= Water privatization in Guayaquil =

Water privatization in Guayaquil began with the decision taken in 1995 to privatize drinking water supply and sewerage in Guayaquil, the largest city and economic capital of Ecuador, through a concession contract. In preparation for privatization, the previously separate water and sewer utilities were merged into a single utility in 1996. The new utility began a modernization process and began to improve its performance. In parallel, the international bidding for the concession was prepared by Banque Paribas as the international advisor and was supported by the Inter-American Development Bank. The latter made a loan that was signed in October 1997 conditional upon the decision to award a concession. The 30-year concession agreement between the city government and the private company Interagua was signed in 2001. The contract was "poor-friendly", requiring the private company to keep tariffs constant for the first five years and to connect new users in poor areas "at no cost". At the same time, the former municipal water and sewer utility ECAPAG became the regulatory agency for the new private utility. Interagua is a consortium led by the Spanish company Proactiva Medio Ambiente, which in turn is supported by the Spanish construction firm FCC and the French water company Veolia Environnement. In 2012 the regulator ECAPAG was transformed into the Municipal Public Drinking Water and Sanitation Company of Guayaquil in what may be a first step towards the municipalization of the concession.

==Financing and investments==
The investments undertaken by the concessionaire are financed through retained earnings, the municipality and the State Bank of Ecuador. The government funds are deposited into a trust fund that the concessionnaire can only access under certain conditions. For the 2011-2016 period investments of US$ 380 million are expected to be financed by the concessionnaire (US$ 107.5 million), the municipality and the State Bank of Ecuador (US$ 150 million) as well as the national government and the proceedings of a tax called Special Improvement Contributions (Contribucion Especial de Mejoriamiento, CEM).

==Impact==
Before the concession, 50% of the city had only 10 hours service per day. In parts of the city water was supplied only 2 to 4 hours per day, often at low pressure. Commercial and physical losses in water distribution, technically called non-revenue water, stood at a staggering 79 percent. Only 46 percent of water bills were actually collected. And only 26 percent of all connections were metered.

During its first five years the company brought 24 hours service to all the city and served an additional 55,000 families, mostly low income in the southern part of the city. Access to water supply increased from 64 percent in 2000 to 72 percent in 2003, and access to sewerage has grown from 46 percent to 55 percent during the same period.
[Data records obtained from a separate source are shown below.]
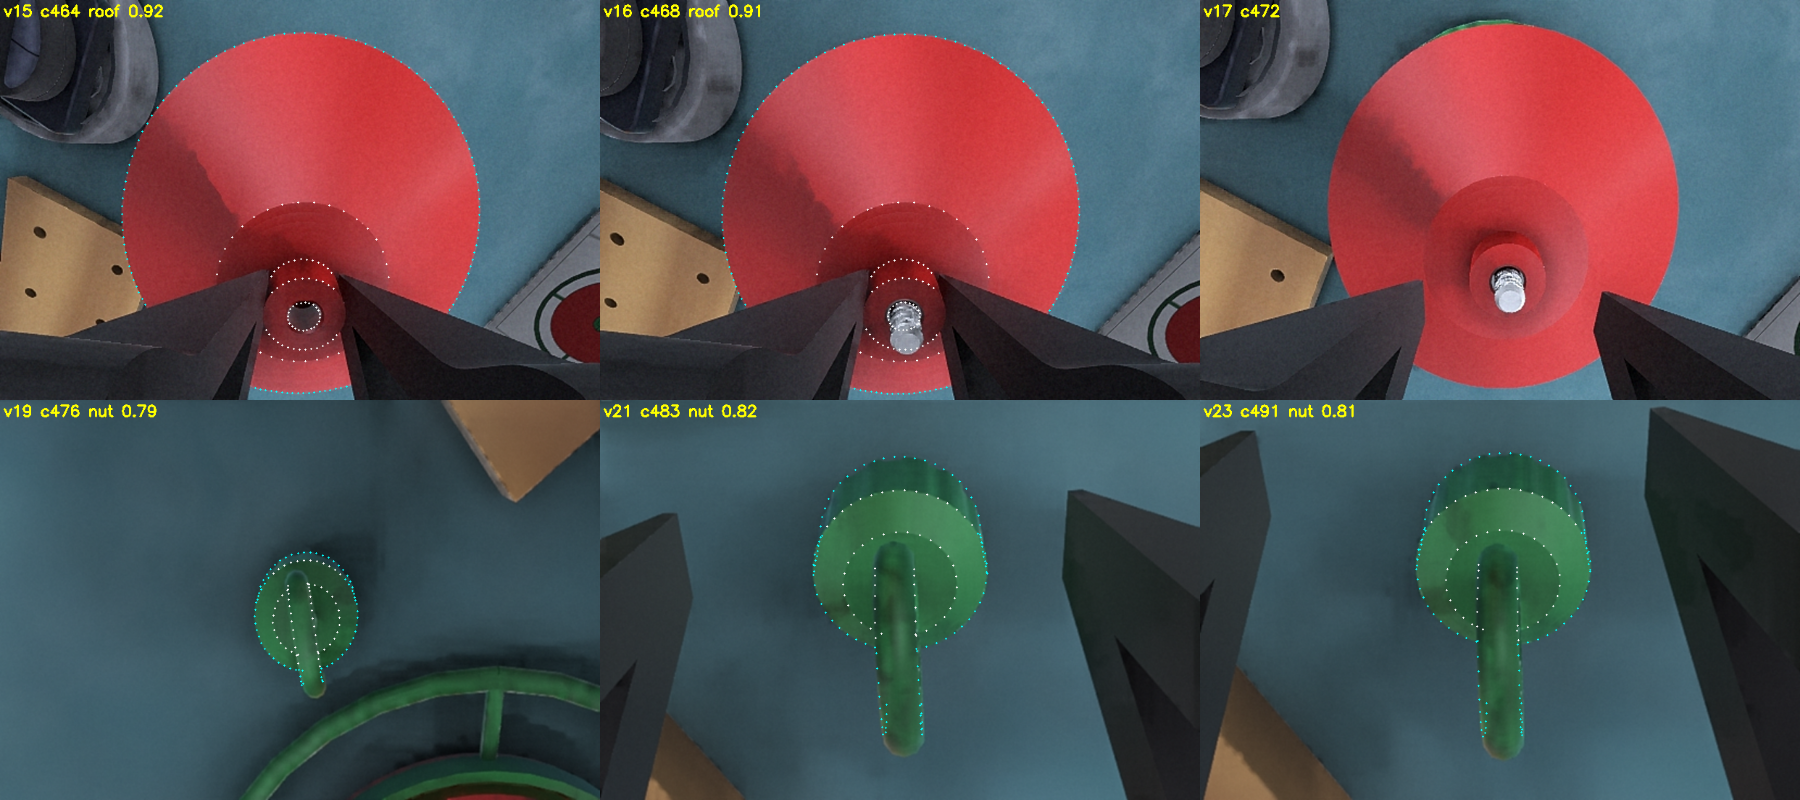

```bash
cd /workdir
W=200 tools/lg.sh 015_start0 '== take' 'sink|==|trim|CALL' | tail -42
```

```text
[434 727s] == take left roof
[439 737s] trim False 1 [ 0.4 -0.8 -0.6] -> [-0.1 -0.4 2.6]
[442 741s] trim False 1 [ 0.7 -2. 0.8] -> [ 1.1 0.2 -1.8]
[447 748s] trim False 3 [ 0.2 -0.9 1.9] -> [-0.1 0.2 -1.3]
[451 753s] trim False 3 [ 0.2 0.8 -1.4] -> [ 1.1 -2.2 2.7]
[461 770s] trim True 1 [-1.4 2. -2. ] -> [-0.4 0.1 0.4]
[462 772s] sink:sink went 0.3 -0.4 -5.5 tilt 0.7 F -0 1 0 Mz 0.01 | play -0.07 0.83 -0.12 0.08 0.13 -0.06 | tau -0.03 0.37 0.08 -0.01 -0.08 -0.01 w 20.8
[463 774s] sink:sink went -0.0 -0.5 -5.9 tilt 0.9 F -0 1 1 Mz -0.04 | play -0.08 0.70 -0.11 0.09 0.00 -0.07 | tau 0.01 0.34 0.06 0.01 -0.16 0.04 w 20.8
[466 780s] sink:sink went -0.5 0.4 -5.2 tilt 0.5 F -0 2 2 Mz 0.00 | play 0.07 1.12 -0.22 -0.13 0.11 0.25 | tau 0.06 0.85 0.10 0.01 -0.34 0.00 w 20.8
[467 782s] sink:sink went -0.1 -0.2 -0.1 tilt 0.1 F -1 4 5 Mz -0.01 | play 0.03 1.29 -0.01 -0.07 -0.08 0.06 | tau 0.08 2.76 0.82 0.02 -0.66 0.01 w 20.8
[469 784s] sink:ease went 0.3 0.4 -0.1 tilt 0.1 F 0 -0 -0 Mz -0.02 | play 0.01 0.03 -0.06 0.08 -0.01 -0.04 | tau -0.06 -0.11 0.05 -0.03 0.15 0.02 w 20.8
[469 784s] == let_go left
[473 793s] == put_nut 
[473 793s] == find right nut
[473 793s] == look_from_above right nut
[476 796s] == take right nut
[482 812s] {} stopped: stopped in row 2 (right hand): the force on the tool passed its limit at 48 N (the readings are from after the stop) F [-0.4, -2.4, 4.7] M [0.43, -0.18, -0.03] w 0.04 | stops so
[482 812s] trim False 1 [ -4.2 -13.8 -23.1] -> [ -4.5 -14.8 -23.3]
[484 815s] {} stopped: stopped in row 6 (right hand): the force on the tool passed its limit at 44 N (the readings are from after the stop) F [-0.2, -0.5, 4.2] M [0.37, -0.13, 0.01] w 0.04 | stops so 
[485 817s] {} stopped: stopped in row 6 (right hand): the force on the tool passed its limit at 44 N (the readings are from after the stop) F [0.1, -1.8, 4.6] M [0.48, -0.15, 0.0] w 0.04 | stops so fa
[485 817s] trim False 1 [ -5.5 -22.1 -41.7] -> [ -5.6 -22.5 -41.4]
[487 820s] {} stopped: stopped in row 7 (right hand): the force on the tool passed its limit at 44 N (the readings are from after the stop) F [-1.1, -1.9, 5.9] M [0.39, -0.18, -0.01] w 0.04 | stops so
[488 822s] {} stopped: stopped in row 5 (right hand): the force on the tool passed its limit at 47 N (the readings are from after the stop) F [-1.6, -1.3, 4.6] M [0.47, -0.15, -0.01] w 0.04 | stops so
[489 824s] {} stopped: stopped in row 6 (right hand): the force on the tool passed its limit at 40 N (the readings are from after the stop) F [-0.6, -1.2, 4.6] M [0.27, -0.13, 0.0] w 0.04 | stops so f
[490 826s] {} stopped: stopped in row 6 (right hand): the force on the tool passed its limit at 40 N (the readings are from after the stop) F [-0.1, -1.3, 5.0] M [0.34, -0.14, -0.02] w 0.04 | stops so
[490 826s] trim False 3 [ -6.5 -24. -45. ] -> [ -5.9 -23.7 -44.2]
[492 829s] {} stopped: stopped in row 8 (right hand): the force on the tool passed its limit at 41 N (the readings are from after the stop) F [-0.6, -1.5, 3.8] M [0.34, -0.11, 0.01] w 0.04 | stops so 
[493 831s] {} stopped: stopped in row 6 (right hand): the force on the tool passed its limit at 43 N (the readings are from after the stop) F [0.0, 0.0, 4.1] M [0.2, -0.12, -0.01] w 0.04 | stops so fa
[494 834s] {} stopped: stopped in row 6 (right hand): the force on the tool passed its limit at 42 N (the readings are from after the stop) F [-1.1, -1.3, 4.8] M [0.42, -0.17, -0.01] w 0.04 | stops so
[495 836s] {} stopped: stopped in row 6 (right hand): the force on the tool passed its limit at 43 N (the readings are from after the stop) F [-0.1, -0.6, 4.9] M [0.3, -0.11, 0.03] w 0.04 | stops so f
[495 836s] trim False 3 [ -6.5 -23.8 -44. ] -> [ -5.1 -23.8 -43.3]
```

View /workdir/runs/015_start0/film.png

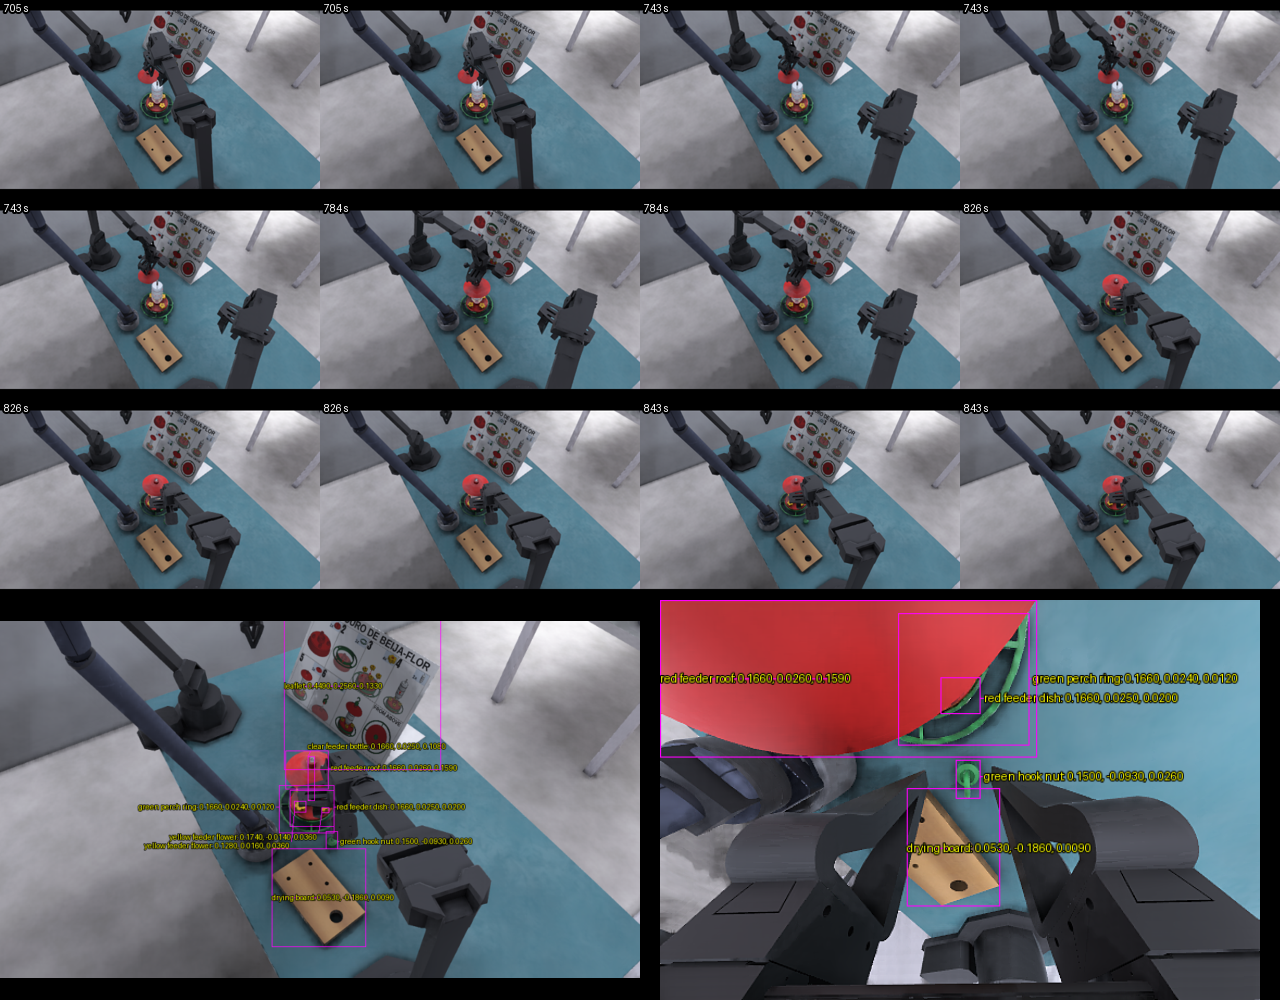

According to an article written by Interagua for public relations all the "formally developed areas" of the city had access to piped water at "reasonable pressure" in 2012. However, according to Interagua's own annual report 2009-2010, only an estimated 82 percent of the population (almost 2 million out of a population of 2.43 million) had access to piped water and 67 percent had access to sewerage in July 2010. In 10 years access to piped water supply thus increased from 64 to 82 percent. Customers who gained access to piped water supply were able to consume twice as much water while paying one fifth of what they paid before, when they had bought it from vendors distributing it in tankers. Tankers charged US$ 3.50 per cubic meter, while Interagua charges only 34 cents per cubic meter for the first 15 cubic meters per month.

The concessionaire also increased billing efficiency - the share of bills issued that are paid - to about 75 percent by 2003. The number of staff was reduced by 43 percent between 2001 and 2003. This brought the number of staff per 1,000 connections down to less than 3, a level that is consistent with international good practice for an efficient utility.

Some of the remaining challenges are fluctuating water pressure and high levels of non-revenue water, consisting of both physical and commercial water losses. This is shown by the reports of the independent technical auditor who reviews annually the performance of Interagua. While the report confirmed that in 2010 at least 95 percent of all customers received water at a pressure above the minimum pressure, defined as 5 meters of water column (0.5 bar) in the center of the city and 8 meters of water column (0.8 bar) in the North of the city, the report contained no data about pressure variations and maximal pressure. Interagua wants to achieve constant pressure throughout its service area by 2015 or 2016. In 2010 the level of non-revenue water was 62 percent. This level is much higher than the average in Colombia (49 percent) or in Peru (44 percent).

There have been complaints of poor water quality in marginal communities. Residents of Guasmo Sur complained of turbid, foul smelling water that is not fit for consumption and residents of Suburbio Oeste have struggled through both a hepatitis outbreak and periodic issues of decreased chlorine content/increased fecal content in the samples from their sector in 2004.

==Comparison with public water management in Quito==
A 2006 study conducted for the Inter-American Development Bank came to the conclusion that compared to Quito, which is served by a publicly managed water utility, water quality was worse in Guayaquil, the poor had less access to piped water and water tariffs were higher. In terms of trends, the study concluded that between 1995 and 2005 "poor homes decreased their likelihood of having access to water in Guayaquil relative to Quito".